Literature DB >> 6893452

The organization of actin filaments in the stereocilia of cochlear hair cells.

L G Tilney, D J Derosier, M J Mulroy.   

Abstract

Within each tapering stereocilium of the cochlea of the alligator lizard is a bundle of actin filaments with > 3,000 filaments near the tip and only 18-29 filaments at the base where the bundle enters into the cuticular plate; there the filaments splay out as if on the surface of a cone, forming the rootlet. Decoration of the hair cells with subfragment 1 of myosin reveals that all the filaments in the stereocilia, including those that extend into the cuticular plate forming the rootlet, have unidirectional polarity, with the arrowheads pointing towards the cell center. The rest of the cuticular plate is composed of actin filaments that show random polarity, and numerous fine, 30 A filaments that connect the rootlet filaments to each other, to the cuticular plate, and to the membrane. A careful examination of the packing of the actin filaments in the stereocilia by thin sectin and by optical diffraction reveals that the filaments are packed in a paracrystalline array with the crossover points of all the actin helices in hear-perfect register. In transverse sections, the actin filaments are not hexagonally packed but, rather, are arranged in scalloped rows that present a festooned profile. We demonstrated that this profile is a product of the crossbridges by examining serial sections, sections of different thicknesses, and the same stereocilium at two different cutting angles.
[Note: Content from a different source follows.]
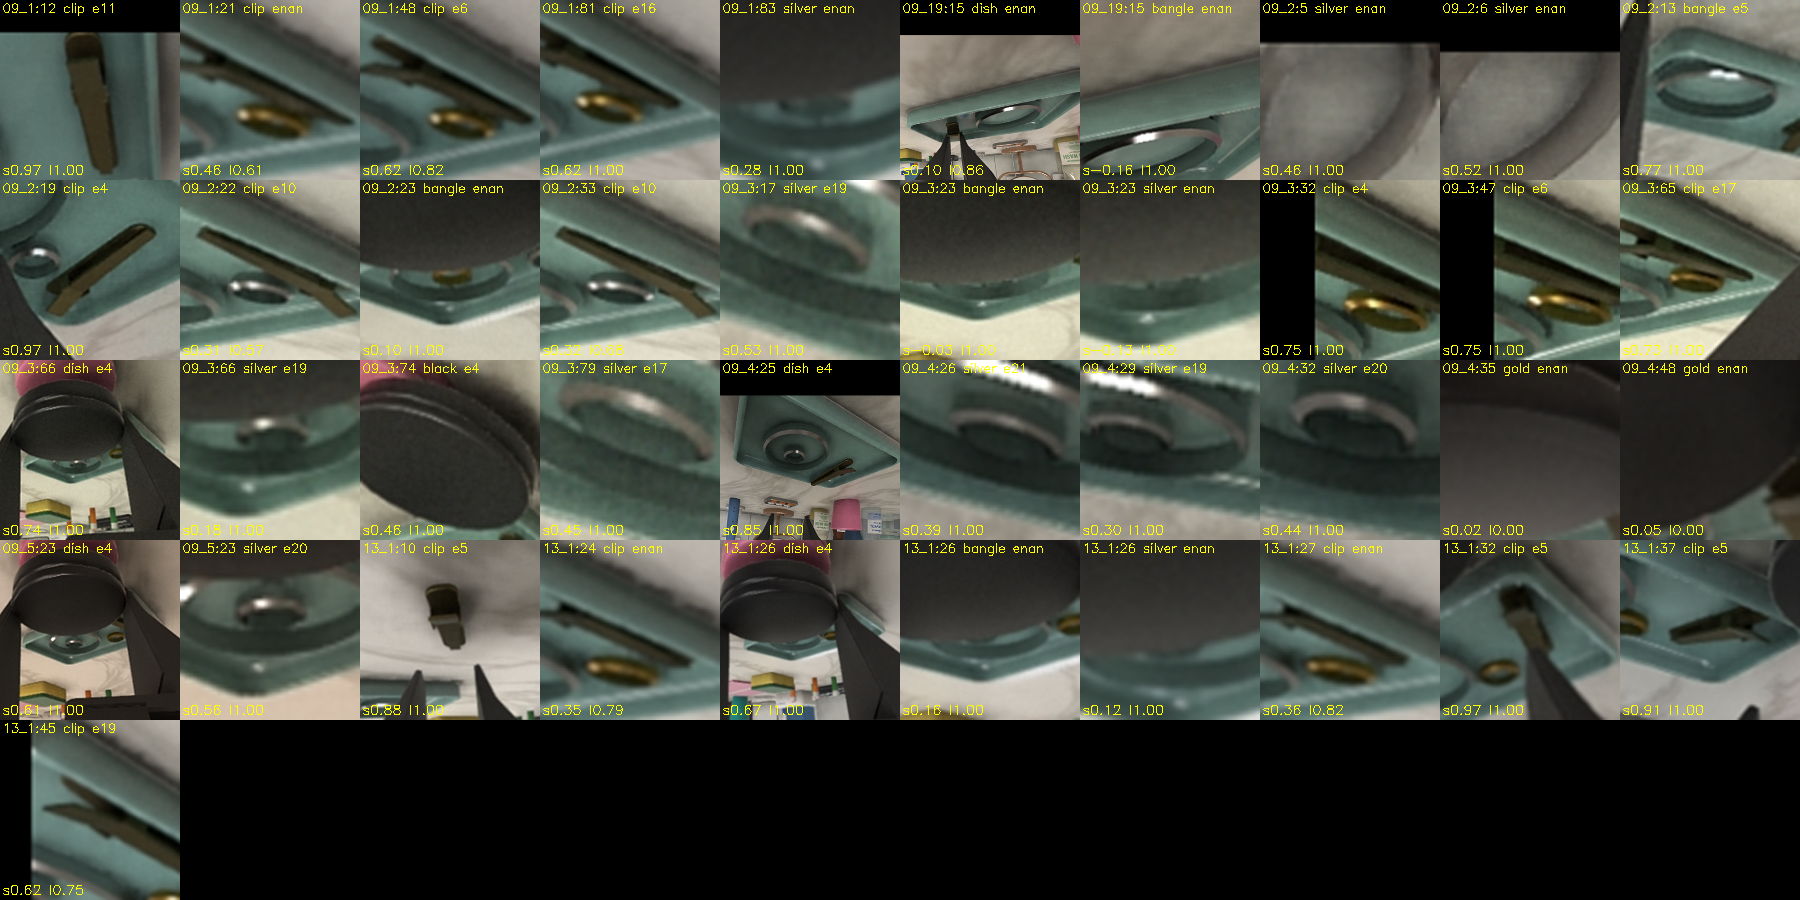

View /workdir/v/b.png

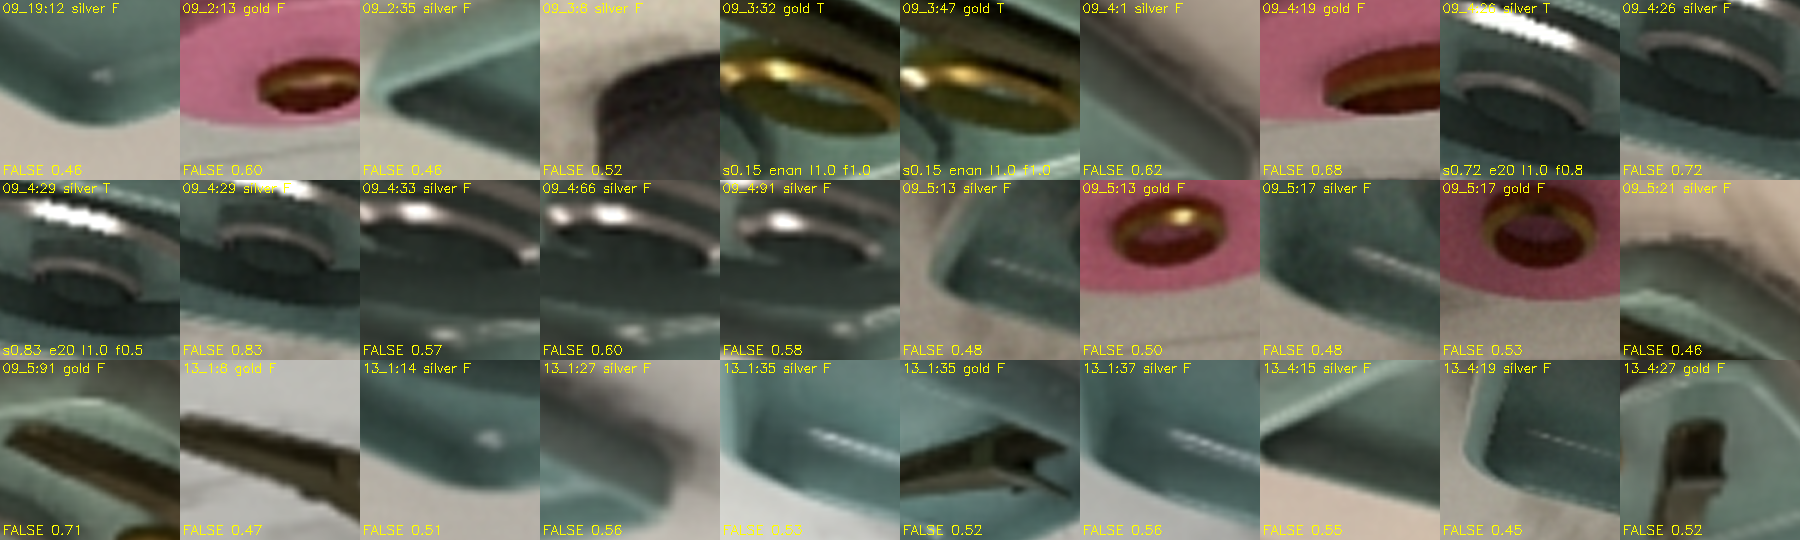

The filament packing is not altered by fixation in different media, removal of the limiting membrane by detergent extraction, or incubation of extracted hair cells in EGTA, EDTA, and Ca++ and ATP. From our results, we conclude that the stereocilia of the ear, unlike the brush border of intestinal epithelial cells, are not designed to shorten, nor do the filaments appear to slide past one another. In fact, the stereocilium is like a large, rigid structure designed to move as a lever.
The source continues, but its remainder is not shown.